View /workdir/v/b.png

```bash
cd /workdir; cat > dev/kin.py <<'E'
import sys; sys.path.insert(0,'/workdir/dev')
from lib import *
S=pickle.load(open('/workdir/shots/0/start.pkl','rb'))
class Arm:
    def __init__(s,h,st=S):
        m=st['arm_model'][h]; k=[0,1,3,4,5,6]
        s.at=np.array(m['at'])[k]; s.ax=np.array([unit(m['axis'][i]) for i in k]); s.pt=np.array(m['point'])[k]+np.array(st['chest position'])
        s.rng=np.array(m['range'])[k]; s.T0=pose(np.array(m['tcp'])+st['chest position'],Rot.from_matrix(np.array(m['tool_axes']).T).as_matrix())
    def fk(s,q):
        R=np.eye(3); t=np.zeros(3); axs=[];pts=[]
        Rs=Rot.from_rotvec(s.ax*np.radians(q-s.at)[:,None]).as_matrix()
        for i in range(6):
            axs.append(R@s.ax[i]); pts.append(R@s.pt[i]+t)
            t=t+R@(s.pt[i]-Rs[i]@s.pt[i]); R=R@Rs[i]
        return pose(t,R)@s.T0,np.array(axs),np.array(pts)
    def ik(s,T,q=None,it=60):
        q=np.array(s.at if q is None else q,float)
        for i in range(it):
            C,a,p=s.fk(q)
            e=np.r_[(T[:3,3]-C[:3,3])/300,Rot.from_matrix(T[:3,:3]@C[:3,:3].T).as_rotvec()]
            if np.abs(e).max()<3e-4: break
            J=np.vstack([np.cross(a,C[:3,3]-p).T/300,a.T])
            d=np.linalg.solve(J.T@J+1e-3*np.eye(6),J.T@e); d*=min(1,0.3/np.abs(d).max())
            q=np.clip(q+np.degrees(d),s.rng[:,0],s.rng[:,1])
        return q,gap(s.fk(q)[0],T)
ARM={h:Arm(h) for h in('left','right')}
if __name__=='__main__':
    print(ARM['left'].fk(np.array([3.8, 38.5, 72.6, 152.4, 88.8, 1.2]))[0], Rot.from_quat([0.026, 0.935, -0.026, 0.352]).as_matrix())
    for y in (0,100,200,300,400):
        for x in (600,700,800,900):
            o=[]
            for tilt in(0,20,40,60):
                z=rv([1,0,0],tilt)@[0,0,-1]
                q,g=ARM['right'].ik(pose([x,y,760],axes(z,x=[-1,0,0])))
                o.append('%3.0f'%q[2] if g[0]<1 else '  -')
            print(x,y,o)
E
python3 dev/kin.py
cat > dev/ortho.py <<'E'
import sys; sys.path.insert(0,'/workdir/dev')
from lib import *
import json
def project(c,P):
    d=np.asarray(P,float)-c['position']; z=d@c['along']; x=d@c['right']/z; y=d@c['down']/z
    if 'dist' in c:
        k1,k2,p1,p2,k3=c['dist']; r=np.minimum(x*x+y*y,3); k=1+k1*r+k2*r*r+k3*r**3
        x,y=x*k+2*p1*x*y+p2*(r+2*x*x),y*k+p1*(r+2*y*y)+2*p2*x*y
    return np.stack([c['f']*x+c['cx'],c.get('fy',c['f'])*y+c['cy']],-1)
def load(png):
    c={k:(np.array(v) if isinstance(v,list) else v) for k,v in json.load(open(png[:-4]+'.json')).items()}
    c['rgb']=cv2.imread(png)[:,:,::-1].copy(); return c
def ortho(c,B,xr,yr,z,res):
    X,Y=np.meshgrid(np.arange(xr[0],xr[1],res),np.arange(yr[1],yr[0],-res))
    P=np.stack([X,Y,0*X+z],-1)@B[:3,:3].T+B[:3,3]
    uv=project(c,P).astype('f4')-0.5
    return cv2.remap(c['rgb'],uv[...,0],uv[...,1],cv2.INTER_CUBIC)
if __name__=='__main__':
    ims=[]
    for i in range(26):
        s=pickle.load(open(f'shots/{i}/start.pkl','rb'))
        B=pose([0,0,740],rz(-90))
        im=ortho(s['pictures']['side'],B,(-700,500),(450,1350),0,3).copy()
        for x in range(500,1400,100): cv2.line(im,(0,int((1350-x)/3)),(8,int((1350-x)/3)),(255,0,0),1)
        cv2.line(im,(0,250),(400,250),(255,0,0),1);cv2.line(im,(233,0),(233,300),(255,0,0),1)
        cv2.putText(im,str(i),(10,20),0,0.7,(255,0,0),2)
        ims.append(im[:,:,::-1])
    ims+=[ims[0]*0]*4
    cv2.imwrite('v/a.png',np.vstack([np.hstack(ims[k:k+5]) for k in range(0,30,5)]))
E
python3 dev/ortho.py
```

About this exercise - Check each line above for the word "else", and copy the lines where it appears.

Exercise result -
        q=np.array(s.at if q is None else q,float)
                o.append('%3.0f'%q[2] if g[0]<1 else '  -')
    c={k:(np.array(v) if isinstance(v,list) else v) for k,v in json.load(open(png[:-4]+'.json')).items()}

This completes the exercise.